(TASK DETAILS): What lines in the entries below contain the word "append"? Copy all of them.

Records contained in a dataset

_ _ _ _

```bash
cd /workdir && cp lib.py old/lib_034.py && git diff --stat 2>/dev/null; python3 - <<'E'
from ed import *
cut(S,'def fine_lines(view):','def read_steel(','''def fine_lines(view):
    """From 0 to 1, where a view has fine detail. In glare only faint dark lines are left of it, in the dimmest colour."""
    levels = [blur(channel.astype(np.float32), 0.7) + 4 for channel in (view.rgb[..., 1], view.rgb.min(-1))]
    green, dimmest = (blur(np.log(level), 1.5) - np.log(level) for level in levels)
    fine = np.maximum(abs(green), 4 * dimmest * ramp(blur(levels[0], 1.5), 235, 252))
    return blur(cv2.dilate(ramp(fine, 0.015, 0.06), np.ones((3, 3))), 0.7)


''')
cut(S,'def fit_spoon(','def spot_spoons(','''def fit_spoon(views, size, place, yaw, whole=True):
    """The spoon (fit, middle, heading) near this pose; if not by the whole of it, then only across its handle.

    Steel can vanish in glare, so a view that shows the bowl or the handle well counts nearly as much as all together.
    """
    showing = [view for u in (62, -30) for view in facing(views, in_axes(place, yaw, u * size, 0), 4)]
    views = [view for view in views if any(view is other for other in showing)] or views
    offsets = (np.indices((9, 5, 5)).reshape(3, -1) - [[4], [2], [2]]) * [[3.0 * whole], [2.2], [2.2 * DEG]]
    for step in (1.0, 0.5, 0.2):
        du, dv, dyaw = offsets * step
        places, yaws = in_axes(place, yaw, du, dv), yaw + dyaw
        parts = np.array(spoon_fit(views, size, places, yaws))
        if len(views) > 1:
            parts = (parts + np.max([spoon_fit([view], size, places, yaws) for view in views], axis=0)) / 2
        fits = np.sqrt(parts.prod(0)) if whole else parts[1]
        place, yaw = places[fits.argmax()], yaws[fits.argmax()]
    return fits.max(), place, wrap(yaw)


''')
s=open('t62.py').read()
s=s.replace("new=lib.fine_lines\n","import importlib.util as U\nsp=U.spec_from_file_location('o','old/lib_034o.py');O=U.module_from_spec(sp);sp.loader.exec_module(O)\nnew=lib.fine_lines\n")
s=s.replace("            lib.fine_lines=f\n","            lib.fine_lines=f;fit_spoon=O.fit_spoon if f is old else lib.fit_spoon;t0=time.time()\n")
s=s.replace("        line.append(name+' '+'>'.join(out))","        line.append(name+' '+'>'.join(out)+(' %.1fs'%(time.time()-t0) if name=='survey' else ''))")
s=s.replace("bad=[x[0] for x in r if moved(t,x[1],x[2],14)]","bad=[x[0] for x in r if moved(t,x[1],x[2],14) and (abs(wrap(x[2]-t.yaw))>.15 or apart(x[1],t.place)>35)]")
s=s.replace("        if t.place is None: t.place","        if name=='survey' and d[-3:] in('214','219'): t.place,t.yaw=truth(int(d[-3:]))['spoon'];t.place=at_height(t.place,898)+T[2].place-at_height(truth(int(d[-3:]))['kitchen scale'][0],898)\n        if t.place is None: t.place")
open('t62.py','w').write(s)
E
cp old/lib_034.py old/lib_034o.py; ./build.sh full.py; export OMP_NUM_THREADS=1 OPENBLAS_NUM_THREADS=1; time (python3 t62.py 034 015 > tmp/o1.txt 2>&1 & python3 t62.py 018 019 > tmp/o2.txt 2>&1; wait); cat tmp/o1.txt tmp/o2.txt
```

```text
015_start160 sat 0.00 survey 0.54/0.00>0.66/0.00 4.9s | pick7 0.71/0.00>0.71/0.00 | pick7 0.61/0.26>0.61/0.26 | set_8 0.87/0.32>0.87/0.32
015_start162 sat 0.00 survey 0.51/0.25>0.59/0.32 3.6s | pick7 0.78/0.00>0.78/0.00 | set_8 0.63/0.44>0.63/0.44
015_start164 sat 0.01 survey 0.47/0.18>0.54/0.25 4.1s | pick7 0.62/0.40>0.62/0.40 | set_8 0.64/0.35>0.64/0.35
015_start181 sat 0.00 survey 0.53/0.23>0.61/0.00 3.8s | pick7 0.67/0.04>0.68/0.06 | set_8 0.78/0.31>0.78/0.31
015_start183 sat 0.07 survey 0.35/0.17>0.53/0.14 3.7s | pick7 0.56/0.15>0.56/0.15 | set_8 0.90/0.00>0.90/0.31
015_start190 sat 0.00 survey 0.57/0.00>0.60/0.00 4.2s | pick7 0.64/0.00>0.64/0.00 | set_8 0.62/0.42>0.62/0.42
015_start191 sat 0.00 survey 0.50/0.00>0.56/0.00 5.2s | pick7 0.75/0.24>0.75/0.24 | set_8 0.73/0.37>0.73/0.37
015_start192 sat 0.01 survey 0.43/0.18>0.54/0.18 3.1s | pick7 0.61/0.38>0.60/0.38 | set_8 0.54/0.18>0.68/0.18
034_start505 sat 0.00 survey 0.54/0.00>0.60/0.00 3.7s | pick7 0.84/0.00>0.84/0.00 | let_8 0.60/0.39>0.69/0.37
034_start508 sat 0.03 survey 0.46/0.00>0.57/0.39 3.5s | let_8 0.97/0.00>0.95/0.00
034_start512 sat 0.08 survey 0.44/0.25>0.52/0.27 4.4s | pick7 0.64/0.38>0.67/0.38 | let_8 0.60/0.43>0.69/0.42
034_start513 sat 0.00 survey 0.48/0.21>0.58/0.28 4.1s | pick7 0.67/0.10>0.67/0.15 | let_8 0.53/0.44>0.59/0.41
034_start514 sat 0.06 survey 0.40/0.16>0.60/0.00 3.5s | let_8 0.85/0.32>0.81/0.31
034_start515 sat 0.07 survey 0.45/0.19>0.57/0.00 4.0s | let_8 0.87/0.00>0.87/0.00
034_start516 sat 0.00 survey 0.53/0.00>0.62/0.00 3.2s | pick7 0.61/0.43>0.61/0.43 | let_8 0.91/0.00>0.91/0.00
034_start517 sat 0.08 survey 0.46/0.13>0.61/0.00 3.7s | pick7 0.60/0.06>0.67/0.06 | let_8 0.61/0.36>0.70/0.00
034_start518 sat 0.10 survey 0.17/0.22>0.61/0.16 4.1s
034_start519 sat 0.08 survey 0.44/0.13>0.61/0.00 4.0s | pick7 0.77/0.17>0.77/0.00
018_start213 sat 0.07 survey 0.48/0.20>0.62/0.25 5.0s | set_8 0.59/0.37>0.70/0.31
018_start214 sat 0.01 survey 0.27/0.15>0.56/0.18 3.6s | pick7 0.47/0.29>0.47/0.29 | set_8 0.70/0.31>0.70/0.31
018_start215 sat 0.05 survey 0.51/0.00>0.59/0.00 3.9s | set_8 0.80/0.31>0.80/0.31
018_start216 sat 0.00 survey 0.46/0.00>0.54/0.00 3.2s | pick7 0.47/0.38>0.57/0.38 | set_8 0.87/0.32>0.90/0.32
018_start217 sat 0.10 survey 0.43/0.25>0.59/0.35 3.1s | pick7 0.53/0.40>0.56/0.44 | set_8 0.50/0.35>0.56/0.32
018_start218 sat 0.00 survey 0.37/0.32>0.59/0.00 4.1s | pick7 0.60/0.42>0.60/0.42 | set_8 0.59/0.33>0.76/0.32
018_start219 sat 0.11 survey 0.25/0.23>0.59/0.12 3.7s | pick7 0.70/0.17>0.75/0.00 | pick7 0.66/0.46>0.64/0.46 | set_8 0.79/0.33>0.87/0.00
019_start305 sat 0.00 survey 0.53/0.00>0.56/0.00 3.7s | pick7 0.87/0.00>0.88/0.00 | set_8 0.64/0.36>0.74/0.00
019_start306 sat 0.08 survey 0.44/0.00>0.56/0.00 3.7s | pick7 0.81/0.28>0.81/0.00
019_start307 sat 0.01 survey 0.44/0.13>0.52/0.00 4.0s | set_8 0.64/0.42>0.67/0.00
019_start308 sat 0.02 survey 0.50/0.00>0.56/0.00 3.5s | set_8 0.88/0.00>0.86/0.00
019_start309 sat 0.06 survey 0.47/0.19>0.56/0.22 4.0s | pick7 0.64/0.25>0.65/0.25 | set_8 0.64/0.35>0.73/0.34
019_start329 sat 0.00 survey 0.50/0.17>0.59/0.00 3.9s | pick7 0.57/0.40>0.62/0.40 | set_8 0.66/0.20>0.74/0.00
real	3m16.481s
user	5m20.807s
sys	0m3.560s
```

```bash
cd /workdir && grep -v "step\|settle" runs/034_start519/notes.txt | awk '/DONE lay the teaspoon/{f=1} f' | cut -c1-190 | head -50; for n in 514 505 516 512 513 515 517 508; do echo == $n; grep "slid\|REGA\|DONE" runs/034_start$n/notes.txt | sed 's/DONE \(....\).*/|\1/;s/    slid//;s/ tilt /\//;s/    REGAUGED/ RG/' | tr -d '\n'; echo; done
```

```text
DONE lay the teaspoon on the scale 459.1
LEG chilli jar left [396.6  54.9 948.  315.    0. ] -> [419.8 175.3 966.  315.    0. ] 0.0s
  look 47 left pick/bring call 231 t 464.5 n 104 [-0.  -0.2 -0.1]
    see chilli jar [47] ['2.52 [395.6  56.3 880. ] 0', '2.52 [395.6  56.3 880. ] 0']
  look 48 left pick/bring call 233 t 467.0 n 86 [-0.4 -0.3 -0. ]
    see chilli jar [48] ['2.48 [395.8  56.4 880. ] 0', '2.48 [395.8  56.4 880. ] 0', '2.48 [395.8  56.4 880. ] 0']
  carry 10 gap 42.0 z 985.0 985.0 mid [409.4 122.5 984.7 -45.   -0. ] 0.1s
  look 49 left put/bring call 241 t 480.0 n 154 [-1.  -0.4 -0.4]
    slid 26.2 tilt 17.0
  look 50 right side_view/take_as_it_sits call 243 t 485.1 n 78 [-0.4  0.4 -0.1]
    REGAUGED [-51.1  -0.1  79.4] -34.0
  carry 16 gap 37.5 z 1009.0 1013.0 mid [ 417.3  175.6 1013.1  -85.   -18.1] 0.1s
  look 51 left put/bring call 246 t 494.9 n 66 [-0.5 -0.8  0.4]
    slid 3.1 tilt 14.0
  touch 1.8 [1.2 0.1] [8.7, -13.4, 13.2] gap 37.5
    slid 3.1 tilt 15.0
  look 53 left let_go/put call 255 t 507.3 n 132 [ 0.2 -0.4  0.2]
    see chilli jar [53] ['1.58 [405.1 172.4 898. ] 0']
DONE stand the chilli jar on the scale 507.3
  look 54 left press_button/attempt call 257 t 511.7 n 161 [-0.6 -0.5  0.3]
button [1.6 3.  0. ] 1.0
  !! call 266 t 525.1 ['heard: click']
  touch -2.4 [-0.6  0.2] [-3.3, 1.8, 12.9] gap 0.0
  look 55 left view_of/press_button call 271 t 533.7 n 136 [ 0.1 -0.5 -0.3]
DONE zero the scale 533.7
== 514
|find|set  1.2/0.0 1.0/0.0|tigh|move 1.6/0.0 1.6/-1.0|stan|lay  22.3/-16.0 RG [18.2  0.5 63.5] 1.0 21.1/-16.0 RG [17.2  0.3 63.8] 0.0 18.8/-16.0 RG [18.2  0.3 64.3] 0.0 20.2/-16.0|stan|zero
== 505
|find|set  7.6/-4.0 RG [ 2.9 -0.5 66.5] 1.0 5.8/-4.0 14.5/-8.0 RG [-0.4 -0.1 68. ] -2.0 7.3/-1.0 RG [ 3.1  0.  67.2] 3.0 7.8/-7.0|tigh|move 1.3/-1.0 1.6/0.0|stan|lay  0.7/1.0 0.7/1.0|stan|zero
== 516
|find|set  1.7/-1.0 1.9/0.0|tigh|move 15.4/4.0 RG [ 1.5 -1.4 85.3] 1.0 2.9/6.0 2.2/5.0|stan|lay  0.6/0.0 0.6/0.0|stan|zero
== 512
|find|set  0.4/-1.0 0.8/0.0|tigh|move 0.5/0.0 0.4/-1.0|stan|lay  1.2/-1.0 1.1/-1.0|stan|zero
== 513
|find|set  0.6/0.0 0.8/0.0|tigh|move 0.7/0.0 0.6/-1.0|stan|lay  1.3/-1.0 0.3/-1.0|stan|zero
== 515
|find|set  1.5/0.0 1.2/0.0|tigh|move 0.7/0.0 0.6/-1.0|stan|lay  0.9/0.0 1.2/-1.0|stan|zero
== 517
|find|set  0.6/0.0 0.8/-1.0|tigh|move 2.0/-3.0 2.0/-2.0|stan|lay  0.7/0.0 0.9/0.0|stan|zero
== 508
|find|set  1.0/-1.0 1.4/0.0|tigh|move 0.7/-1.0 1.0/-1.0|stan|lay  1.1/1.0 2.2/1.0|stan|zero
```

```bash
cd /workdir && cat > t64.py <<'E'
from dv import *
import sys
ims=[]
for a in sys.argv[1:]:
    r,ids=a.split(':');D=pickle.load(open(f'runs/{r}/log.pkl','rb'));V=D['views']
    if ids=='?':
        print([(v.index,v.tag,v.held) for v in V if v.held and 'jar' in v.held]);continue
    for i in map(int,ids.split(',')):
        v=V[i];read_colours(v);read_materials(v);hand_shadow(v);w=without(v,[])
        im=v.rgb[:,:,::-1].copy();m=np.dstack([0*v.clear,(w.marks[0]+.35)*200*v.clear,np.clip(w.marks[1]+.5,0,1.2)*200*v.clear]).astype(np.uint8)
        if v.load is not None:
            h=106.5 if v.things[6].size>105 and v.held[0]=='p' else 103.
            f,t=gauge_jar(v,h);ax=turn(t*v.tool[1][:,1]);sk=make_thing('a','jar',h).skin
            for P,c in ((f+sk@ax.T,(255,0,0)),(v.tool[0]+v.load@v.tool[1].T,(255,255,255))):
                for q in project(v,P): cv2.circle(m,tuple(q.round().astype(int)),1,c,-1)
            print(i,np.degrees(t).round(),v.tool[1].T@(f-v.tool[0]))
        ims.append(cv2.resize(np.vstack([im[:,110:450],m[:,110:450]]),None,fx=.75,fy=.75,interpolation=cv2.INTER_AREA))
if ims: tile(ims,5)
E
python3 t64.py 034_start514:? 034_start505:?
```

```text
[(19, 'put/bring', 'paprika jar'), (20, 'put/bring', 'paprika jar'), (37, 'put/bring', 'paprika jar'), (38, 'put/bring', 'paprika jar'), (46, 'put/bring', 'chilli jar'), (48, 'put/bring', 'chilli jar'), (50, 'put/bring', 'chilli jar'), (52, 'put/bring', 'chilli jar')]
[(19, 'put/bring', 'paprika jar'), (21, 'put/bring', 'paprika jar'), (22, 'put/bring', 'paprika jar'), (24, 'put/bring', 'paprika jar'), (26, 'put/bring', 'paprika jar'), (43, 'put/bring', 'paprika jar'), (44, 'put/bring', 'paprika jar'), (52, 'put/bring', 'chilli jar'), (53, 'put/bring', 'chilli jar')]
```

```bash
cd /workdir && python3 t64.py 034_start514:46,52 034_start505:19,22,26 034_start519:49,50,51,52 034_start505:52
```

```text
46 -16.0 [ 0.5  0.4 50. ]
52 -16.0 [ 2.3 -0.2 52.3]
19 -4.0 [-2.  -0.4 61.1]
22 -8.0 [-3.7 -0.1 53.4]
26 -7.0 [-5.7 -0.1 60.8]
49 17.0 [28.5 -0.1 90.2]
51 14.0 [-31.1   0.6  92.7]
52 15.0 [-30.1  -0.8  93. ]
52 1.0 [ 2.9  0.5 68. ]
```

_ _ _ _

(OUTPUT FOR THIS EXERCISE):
s=s.replace("        line.append(name+' '+'>'.join(out))","        line.append(name+' '+'>'.join(out)+(' %.1fs'%(time.time()-t0) if name=='survey' else ''))")
        ims.append(cv2.resize(np.vstack([im[:,110:450],m[:,110:450]]),None,fx=.75,fy=.75,interpolation=cv2.INTER_AREA))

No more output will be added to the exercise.